SRMAtlas Reaches Completion
2010 also saw two high-profile proteome-mapping initiatives hit major milestones.
At the Human Proteome Organization's annual meeting in September, scientists from the Institute of Systems Biology and the Swiss Federal Institute of Technology announced they had completed an initial single-reaction monitoring mass-spec map of the human proteome (PM 09/24/2010).
The map, which was built with $2.7 million in direct funds under the American Recovery and Reinvestment Act and €2.7 million ($4.1 million) from the European Research Council, comprises more than 170,000 single reaction monitoring assays – one each for at least five proteotypic peptides for each of the 20,300 human genes currently annotated as protein-encoding.
Its purpose is to offer proteomics researchers a set of standardized SRM assays they can use to investigate proteins of interest, eliminating the need for scientists to develop their own assays from scratch.
The project, which launched in October 2009, is now in its second phase, which will last an additional 12 months and aims to increase the number of peptides included in the atlas to between roughly 250,000 and 300,000.
Human Protein Atlas Hits Halfway Mark
November brought another proteome-mapping achievement, as scientists led by Mathias Uhlen, professor of microbiology at Stockholm's Royal Institute of Technology, released the seventh version of the Human Protein Atlas database, providing localization and expression data on 10,000 human proteins (PM 11/19/2010).
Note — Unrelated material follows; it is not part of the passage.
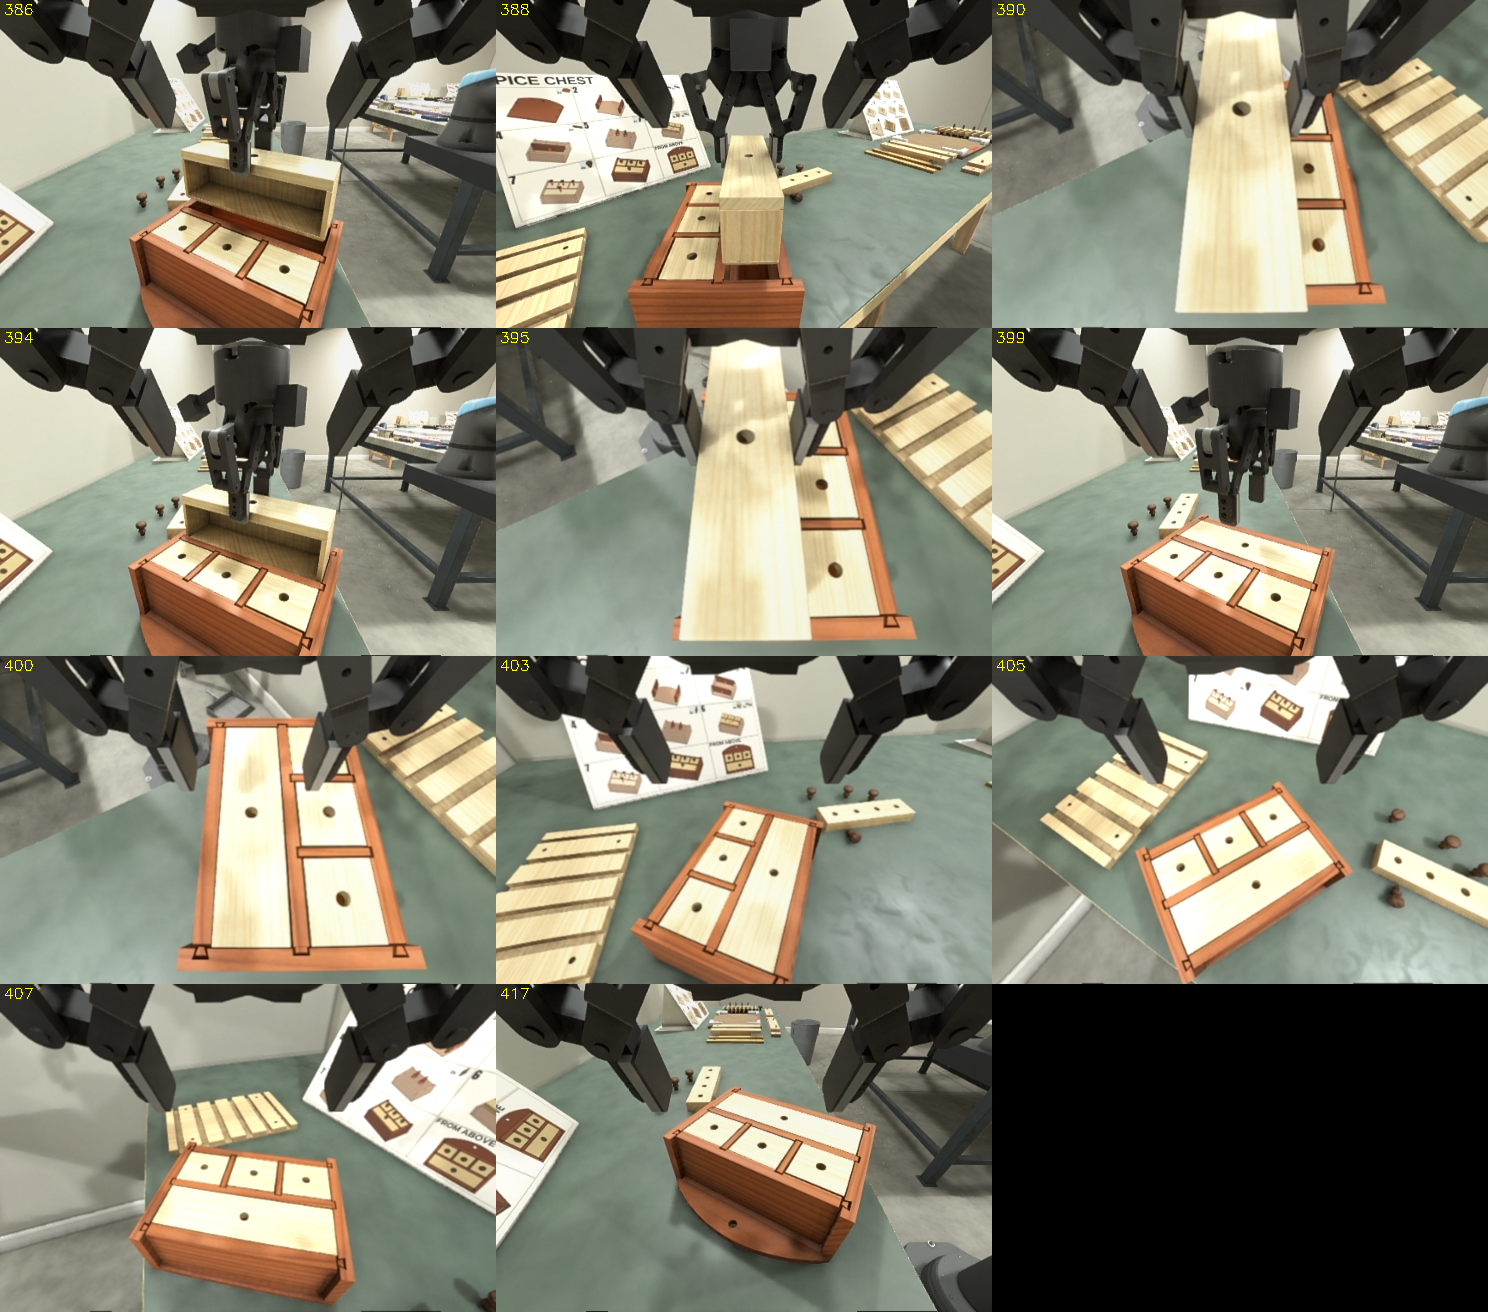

The release marked the halfway point of the project, which plans to characterize 20,000 human proteins.
Launched in 2003, the Protein Atlas includes, for each characterized protein, information on its sub-cellular localization; data on its expression patterns in 46 organs and 20 different types of cancer; and information on what cell lines it's expressed in.
The open-access database is a tool for basic research, Uhlen told ProteoMonitor, providing "a knowledge base for people studying human proteins, to see what proteins are mitochondrial, what proteins are in the nucleus, and so on." It should also aid applied work like protein biomarker research and the discovery of potential new drug targets, he added.
At their current rate of eight to 10 proteins a day, the researchers should reach their goal of mapping 20,000 human proteins sometime in 2015, Uhlen said, with the project possibly continuing on to map different protein isoforms after the initial draft is completed.